Our statistics degree requires a core of six mathematics courses, nine introductory and advanced statistics courses, three courses in a specific application area, plus general education classes. All math majors take eight core mathematics sources, plus advanced course depending on chose concentration within six areas:
Actuaries are in high demand. They are responsible for designing insurance policies and pension plans. Our courses in actuarial science prepare students to take the Society of Actuaries professional credential exams.
With plenty of available electives, our applied and computational mathematics concentration is ideal for a double major. It's all about the kind of mathematics used in designing scientific simulations like how an airplane wing or a proposed car body will perform.
This new concentration involves mathematical and statistical modeling to improve business performance—much of the work centers on analyzing data. Business analytics students take courses in mathematics, statistics, computing, data mining, database management, and business.
Discrete mathematics is the mathematics behind computer science—a good choice for double-majoring, especially with computer science.
General mathematics is designed for students intending to go on to graduate school, with an emphasis on mathematical theory.

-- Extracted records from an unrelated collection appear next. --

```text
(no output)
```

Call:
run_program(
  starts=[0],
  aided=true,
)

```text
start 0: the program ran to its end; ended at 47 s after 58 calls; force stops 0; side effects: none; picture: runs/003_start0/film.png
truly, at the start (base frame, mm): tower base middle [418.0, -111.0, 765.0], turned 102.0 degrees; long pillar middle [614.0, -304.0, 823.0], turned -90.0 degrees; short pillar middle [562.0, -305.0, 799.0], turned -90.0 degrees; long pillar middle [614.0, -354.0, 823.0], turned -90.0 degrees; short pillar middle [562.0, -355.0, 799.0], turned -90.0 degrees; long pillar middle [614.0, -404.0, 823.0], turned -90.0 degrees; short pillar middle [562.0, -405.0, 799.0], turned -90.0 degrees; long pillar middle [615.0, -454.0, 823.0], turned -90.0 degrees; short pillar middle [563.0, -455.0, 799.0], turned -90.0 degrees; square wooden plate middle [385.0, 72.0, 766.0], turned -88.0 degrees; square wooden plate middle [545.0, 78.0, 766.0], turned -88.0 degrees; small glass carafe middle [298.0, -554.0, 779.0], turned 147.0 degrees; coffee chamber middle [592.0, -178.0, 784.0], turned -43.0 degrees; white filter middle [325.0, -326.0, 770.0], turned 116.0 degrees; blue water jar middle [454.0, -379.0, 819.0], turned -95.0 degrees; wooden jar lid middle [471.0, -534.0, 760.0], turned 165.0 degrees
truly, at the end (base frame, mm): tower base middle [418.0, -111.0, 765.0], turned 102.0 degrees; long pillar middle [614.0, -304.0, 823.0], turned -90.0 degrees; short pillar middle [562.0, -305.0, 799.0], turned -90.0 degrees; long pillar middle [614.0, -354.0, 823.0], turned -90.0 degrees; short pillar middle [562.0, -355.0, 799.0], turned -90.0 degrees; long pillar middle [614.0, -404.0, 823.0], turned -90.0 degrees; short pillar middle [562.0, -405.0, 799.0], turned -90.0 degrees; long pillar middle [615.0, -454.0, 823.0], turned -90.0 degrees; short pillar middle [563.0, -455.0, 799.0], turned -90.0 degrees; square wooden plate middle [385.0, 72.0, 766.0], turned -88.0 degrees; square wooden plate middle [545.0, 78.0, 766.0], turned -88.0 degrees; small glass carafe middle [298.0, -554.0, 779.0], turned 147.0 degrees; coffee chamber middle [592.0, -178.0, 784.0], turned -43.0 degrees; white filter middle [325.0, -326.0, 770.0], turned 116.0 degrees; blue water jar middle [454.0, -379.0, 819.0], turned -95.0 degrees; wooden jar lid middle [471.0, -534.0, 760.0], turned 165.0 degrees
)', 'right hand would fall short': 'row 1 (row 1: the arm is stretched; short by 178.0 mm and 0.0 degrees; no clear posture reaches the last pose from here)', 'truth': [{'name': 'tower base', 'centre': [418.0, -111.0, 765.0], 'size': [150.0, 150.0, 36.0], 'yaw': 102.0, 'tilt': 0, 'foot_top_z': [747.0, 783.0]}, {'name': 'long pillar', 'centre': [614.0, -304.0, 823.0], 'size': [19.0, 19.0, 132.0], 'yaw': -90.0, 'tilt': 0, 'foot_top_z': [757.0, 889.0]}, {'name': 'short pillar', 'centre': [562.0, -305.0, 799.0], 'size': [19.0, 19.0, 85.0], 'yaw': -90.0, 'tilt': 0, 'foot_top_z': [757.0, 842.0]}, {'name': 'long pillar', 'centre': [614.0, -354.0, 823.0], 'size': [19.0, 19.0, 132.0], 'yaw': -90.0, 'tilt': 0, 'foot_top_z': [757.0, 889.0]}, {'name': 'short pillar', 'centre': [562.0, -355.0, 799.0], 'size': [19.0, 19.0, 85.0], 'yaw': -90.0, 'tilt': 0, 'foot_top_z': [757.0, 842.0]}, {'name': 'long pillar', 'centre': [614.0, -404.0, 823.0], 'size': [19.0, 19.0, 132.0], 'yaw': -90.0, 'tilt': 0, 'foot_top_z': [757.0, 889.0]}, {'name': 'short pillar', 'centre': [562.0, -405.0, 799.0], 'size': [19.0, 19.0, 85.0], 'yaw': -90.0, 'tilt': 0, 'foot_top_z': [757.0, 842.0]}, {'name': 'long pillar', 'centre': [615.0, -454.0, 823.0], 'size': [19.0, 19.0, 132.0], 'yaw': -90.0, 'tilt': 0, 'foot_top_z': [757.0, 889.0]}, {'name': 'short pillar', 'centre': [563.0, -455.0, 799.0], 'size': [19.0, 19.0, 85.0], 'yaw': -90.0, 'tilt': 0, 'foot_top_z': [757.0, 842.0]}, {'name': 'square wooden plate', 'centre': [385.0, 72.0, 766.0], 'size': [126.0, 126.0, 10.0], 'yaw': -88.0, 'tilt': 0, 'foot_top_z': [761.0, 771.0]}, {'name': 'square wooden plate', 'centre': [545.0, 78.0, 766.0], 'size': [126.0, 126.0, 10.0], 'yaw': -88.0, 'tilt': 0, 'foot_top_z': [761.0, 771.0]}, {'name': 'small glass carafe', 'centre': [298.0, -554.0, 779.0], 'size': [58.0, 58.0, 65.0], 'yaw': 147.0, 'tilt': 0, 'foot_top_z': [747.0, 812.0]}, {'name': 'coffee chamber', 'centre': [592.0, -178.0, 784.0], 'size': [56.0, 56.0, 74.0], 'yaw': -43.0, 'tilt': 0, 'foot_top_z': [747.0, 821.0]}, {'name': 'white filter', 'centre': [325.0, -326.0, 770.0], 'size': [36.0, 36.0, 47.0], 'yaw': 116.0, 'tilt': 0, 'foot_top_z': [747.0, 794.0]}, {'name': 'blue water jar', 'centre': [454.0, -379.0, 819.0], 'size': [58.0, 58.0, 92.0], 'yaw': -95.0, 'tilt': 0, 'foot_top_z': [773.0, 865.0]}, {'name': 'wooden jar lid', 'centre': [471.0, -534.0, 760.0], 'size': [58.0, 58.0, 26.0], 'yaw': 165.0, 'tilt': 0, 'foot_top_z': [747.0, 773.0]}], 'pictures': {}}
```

Since all of these areas share the same core classes, students can easily switch from one concentration to another. The curriculum covers statistics, mathematical reasoning, computer-related discrete math, and using math to understand the world.
Tomorrow Needs STEM-savvy Mathematicians
Michigan Tech math and statistics graduates have found careers with employers as diverse as:
- Bureau of Labor Statistics
- Mayo Clinic
- National Security Agency
- Social Security Administration
- Towers Watson
- US Forest Service
Whether studying math, studying statistics, or combining math and computer sciences, it's clear that you will have ample career opportunities.